Sunday, February 17, 2008

The Hamo Series

about 18 months ago I got a gig running Hamo's blog for a couple of weeks while he was away. More for my benefit (as in having a record) than for anything else, I am going to post the old posts from that time up on here - starting with my introductory post:

Grendel.

Ok - weird kinda name, like many internet handles.

There is a reason for it - anyone study early English literature? because this is from some of the very earliest. The story of how the hero Beowulf slew the monster Grendel. How I came to acquire the Dane-eating monster’s name rather than the hero’s is a whole other story.

So Hamo has turned me loose on his blog (”whatever you loose on earth shall be loosed in blog also. . .”) and he has suggested that I may provoke some discussion because I am in a different place than him.

“Oh crap! He’s let a catholic loose in the blogsphere!” Ha, not quite.

An Atheist (A post on that term later! And I’ll be talking to the one I heard say “thank God it wasn’t a catholic” about the spirit of ecumenism after class.)

So why would an atheist have an interest in a blog that is essentially about religion - and about communicating that religion to others?

Is it that I want to read it and then go have a laugh with all my atheist mates about how silly it all is?

Or am I here to convert people way from their faith from some bizarre sense of atheistic duty?

Or am I here, at the inspiration of some malevolent (and from my perspective - non-existent) spiritual power to lure the faithful into sin?

Well, none of the above response are correct.

Mostly I’m here because of Hamo.

He’s a good bloke, he cares about people, and unlike many of us he acts in ways that make that care a reality not rhetoric.

He also likes coffee and he lives in Brighton. I first encountered Hamo in planning for a backyard blitz up here in Brighton, and he talked about what he was doing here. My background predisposed me to listen to what Hamo had to say and also to recognise his genuineness and commitment to what he feels is where ‘the spirit’ is leading him.

Now, it would be easy for me to engage at this point on trying to explain away ‘Holy Spirit’ as impulses derived from a deep empathy combined with an ethos that makes demands outside the normal realm of dedication to genetic family and immediate social supports. To engage in that exercise would become tedious in the extreme (at least to me) and I am not in the business of attacking those who have faith. I see that as disrespectful, a denial of rights and in (most) cases a futile exercise.

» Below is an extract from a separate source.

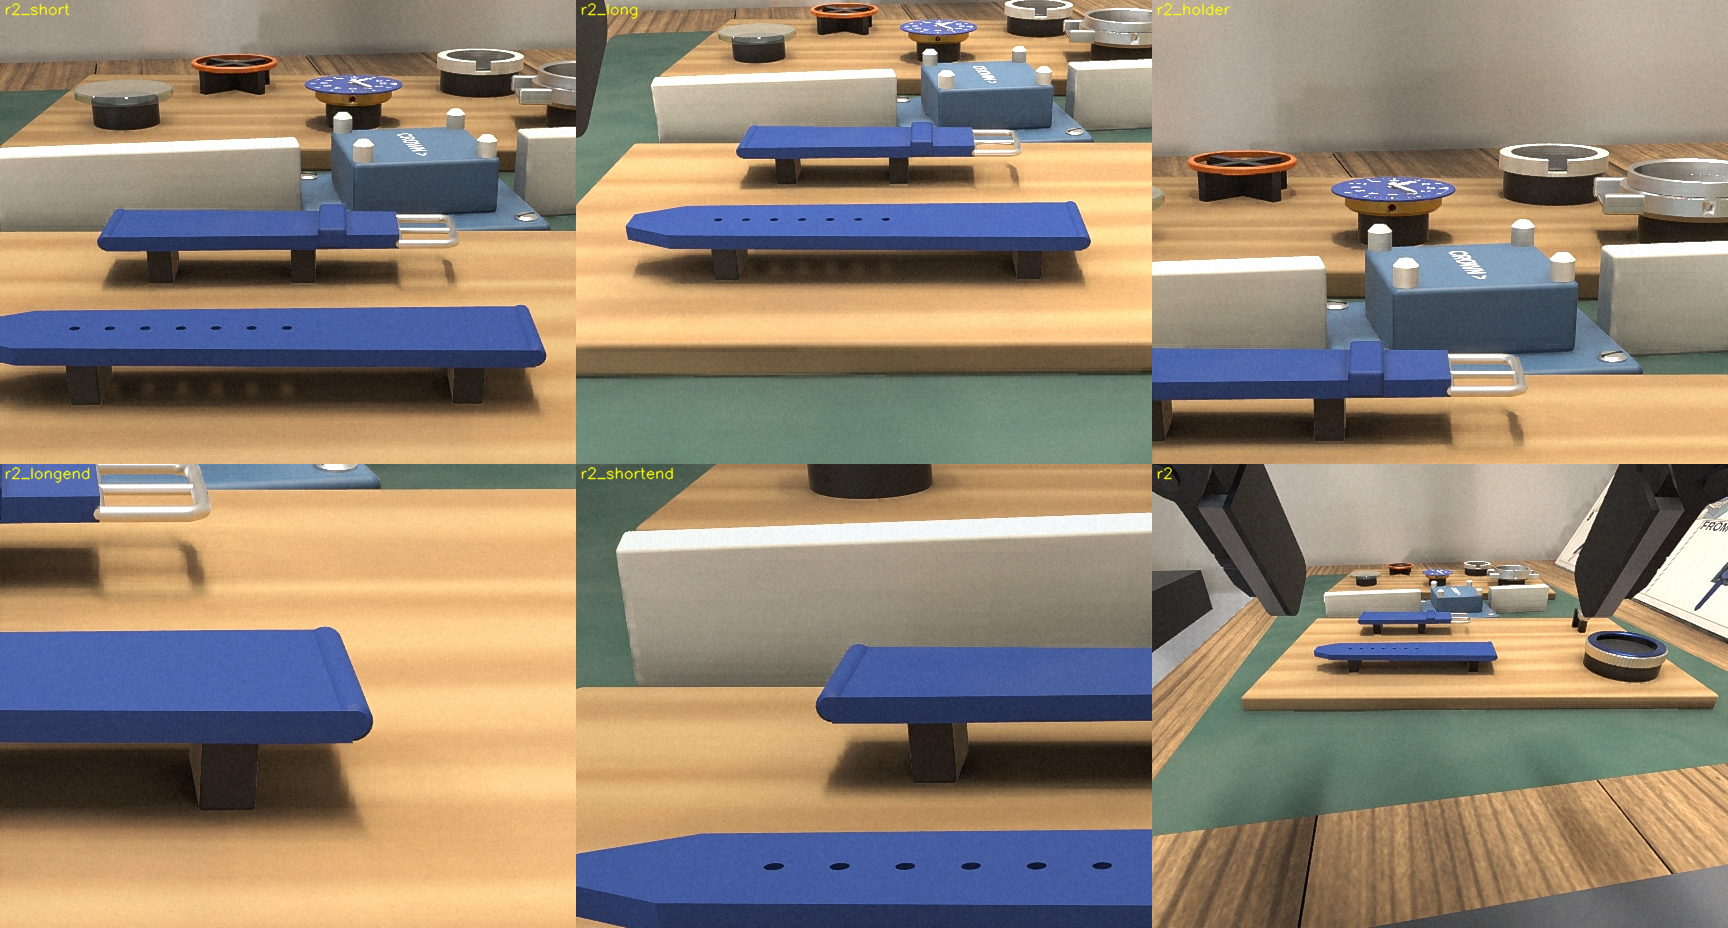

So Hamo has handed his blog over to a self-described athiest for two weeks. What kind of opportunities does this pose for those involved in missional Christianity? That is really up to you - I’m willing to take the discussion along some wide ranging paths - not so much from a debate about who is right or wrong, but more about the role of church and faith in my world.

I’m going to leave the first post there because I’d like to see what the reaction is to our experiment at this point. In the next post I will provide a little more background about me and how I moved to where I am now (spiritually speaking).

At the very least this fortnight will be an interesting exploration into why people who have faith, lose it and their journey from that point on.